WASHINGTON - Of all the irresponsible aspects of the 2005 budget bill that the Republican-led Congress just passed, nothing could be more irresponsible than the fact that funding for the National Science Foundation was cut by nearly 2 percent, or $105 million.
Think about this. We are facing a mounting crisis in science and engineering education. The generation of scientists, engineers and mathematicians who were spurred to get advanced degrees by the 1957 Soviet launch of Sputnik and the challenge by President John F. Kennedy to put a man on the moon is slowly retiring.
But because of the steady erosion of science, math and engineering education in U.S. high schools, our Cold War generation of American scientists is not being fully replenished. We traditionally filled the gap with Indian, Chinese and other immigrant brainpower. But post-9/11, many of these foreign engineers are not coming here anymore and, because the world is now flat and wired, many others can stay home and innovate without having to emigrate.
Shirley Ann Jackson, president of Rensselaer Polytechnic and president of the American Association for the Advancement of Science, told me that if we don't do something soon to reverse this "erosion," we are not going to have the scientific foundation to sustain our high standard of living in 15 or 20 years.
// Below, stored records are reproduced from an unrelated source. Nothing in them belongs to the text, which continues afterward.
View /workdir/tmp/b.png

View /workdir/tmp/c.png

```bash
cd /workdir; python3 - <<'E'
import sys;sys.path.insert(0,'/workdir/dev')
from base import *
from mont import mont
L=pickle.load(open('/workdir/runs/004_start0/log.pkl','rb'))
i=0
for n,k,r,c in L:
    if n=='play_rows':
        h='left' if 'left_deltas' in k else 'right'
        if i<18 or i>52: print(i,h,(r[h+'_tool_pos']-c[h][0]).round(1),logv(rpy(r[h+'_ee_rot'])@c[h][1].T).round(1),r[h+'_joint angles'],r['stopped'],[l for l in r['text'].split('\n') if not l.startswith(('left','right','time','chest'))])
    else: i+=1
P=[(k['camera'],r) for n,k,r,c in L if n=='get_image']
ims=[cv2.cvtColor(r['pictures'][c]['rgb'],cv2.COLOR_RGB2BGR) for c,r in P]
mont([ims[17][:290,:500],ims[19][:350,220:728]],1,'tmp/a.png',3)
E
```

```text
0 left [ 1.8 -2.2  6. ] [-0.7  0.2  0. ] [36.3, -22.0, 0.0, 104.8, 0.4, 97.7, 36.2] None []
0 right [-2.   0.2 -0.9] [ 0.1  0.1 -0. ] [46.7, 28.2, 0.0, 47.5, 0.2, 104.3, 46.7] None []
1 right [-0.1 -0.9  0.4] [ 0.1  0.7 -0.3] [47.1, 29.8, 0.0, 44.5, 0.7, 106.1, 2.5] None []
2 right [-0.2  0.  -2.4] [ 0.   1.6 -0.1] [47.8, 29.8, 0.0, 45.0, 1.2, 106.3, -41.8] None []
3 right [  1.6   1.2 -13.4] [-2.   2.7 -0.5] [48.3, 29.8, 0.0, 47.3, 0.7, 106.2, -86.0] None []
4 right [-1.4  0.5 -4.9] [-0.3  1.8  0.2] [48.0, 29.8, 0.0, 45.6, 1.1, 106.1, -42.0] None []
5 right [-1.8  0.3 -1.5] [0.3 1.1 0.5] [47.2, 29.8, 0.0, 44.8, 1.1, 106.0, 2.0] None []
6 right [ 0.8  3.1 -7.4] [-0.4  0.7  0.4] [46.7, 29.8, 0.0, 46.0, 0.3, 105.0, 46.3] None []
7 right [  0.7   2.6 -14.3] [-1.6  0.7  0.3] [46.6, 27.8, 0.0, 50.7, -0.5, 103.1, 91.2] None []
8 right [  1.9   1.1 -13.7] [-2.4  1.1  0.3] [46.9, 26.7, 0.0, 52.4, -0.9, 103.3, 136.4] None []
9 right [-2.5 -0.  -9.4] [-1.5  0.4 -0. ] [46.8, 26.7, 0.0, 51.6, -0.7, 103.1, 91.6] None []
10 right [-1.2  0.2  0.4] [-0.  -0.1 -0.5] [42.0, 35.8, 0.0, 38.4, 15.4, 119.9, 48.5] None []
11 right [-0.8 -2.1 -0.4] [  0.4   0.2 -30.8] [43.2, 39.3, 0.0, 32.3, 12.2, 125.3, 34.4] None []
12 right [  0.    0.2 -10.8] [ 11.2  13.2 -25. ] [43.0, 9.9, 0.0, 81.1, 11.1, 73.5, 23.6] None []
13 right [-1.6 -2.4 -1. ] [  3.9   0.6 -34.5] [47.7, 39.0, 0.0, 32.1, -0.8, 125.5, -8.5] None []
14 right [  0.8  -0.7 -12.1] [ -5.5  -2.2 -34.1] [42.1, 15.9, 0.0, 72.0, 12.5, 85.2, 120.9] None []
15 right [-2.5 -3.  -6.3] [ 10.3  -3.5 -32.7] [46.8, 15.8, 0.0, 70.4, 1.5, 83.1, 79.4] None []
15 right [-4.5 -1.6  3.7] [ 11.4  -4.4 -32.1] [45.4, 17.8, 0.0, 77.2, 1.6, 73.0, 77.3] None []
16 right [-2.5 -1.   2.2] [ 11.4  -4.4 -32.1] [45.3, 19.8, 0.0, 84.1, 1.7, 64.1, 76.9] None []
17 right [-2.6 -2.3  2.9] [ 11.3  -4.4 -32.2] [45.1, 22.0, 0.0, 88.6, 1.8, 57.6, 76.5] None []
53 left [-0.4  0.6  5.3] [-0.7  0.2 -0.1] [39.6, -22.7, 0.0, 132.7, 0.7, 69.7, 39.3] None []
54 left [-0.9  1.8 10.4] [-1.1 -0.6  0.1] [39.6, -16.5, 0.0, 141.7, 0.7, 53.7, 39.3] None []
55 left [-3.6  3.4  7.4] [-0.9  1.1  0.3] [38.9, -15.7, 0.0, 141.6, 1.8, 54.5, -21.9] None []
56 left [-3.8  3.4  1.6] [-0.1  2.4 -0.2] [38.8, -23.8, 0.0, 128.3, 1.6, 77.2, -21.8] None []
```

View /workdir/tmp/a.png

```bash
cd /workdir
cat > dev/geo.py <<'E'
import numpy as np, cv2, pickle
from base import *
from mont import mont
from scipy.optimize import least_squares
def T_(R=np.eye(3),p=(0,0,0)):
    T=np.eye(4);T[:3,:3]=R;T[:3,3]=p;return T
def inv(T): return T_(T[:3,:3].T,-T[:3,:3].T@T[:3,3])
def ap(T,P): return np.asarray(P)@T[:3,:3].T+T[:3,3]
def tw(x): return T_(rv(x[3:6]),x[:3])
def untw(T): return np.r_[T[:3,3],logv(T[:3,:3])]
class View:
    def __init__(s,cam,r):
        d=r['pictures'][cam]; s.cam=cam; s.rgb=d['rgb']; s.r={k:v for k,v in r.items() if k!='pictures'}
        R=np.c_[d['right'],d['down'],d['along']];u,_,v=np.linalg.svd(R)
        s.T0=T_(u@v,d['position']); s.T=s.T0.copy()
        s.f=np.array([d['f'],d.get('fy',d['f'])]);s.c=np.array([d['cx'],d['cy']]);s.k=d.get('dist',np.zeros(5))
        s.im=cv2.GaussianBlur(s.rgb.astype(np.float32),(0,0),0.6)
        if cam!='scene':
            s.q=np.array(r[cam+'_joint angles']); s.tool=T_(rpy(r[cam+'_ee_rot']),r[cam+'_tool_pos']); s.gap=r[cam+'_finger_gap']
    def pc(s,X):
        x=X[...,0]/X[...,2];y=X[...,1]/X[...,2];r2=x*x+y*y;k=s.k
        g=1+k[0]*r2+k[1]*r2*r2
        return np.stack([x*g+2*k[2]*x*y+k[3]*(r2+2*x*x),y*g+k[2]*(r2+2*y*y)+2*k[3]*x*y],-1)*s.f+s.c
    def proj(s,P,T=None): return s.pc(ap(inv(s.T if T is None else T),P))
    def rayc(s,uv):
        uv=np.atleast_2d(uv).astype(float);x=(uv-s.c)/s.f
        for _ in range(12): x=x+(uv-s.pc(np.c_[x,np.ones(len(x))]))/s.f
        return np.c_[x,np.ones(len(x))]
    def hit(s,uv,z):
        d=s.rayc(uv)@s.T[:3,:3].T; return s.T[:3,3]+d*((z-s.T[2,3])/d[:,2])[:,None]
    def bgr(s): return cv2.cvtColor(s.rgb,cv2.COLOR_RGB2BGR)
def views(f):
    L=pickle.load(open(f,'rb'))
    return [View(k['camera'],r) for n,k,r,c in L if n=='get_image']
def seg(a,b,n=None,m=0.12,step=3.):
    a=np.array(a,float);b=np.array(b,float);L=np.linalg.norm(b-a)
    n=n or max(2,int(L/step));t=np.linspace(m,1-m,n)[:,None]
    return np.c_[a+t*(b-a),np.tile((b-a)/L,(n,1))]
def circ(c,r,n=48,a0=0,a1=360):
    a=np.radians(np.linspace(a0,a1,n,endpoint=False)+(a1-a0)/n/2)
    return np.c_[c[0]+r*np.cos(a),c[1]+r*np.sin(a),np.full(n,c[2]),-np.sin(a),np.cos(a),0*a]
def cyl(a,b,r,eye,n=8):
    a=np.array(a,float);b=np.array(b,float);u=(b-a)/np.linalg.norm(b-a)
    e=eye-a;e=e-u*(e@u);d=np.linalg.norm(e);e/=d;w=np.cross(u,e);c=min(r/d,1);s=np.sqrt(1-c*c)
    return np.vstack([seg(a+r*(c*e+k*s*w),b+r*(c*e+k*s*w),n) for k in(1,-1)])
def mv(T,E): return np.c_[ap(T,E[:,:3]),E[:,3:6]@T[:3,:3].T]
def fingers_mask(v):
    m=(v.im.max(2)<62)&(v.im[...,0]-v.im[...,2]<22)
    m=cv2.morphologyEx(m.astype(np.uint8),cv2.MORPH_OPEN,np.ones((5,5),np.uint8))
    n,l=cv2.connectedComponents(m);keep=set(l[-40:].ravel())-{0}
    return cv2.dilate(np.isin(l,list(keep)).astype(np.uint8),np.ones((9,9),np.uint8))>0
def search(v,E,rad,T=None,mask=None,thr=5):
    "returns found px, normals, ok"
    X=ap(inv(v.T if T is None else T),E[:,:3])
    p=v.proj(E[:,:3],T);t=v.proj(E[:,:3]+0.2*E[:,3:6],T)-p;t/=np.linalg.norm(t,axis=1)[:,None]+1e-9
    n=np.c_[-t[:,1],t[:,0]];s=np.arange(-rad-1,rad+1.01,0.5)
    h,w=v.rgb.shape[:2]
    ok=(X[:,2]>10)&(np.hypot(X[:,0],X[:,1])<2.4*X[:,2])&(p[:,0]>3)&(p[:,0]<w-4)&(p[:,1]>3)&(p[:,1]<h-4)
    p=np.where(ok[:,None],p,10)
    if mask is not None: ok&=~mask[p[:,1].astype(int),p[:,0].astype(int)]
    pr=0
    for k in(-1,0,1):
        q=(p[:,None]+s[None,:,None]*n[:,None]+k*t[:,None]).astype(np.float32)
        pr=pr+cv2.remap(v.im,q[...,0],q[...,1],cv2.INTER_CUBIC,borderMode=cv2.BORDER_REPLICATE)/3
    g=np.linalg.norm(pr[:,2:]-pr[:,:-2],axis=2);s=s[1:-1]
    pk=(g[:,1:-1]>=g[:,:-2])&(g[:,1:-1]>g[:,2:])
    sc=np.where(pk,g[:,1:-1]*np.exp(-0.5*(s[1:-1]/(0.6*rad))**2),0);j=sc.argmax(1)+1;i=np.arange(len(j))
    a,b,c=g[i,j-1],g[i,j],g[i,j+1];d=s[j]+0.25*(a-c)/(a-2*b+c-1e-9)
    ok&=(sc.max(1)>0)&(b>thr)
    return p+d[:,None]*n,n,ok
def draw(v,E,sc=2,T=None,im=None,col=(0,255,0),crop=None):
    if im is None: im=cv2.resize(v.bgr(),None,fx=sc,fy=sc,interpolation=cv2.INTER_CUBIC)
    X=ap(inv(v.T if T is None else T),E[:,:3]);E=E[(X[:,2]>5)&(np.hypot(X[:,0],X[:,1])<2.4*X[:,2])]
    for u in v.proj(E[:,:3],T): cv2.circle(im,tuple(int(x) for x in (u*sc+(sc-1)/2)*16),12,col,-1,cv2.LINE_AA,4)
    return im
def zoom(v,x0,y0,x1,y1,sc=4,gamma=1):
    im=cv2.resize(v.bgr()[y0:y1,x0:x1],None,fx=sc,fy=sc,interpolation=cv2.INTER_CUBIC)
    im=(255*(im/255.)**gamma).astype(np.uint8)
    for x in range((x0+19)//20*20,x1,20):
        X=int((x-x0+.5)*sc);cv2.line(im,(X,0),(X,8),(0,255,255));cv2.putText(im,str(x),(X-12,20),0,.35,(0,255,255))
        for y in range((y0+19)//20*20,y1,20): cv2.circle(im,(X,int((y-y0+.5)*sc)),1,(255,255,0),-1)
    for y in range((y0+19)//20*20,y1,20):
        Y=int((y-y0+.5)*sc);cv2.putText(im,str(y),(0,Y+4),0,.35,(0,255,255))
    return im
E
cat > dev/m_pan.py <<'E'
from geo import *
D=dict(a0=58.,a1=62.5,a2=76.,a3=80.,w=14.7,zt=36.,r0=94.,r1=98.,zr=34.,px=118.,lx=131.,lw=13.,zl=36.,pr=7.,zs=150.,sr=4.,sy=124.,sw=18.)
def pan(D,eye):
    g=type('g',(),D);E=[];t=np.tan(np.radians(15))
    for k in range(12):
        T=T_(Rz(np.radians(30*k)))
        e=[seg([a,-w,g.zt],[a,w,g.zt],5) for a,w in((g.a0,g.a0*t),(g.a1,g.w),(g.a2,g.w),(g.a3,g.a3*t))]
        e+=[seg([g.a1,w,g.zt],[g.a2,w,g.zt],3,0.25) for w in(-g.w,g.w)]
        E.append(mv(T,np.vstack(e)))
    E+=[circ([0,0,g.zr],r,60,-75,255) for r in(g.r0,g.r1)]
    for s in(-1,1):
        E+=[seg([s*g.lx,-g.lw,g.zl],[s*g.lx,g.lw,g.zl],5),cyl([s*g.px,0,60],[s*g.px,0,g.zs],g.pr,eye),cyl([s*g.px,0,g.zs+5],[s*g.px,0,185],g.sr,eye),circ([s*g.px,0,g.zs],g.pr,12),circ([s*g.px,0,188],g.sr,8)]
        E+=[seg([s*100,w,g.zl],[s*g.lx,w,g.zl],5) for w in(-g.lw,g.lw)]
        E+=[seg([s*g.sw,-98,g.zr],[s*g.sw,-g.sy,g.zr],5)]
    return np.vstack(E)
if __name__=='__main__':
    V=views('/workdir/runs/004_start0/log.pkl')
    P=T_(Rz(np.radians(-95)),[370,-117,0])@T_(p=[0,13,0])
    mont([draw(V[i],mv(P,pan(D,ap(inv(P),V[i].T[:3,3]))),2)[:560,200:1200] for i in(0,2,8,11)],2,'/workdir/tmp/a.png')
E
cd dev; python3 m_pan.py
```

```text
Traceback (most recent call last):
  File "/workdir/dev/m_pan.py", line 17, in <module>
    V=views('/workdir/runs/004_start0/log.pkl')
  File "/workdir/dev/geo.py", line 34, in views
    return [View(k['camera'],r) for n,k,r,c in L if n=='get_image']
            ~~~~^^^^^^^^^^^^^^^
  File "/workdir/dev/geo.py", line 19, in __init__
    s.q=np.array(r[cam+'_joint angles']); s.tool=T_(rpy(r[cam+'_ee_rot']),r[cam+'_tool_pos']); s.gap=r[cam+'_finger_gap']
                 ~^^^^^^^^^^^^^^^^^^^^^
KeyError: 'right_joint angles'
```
Instead of doubling the NSF budget - to support more science education and research at every level - this Congress decided to cut it.
If President Bush is looking for a legacy, I have just the one for him - a national science project that would be our generation's moon shot: a crash science initiative for alternative energy and conservation to make America energy-independent in 10 years. Imagine if every American kid, in every school, were galvanized around such a vision.
You give me an America that is energy-independent, and I will give you sharply reduced oil revenues for the worst governments in the world. I will give you political reform from Moscow to Riyadh to Tehran. Yes, deprive these regimes of the huge oil windfalls on which they depend and you will force them to reform by having to tap their people instead of oil wells.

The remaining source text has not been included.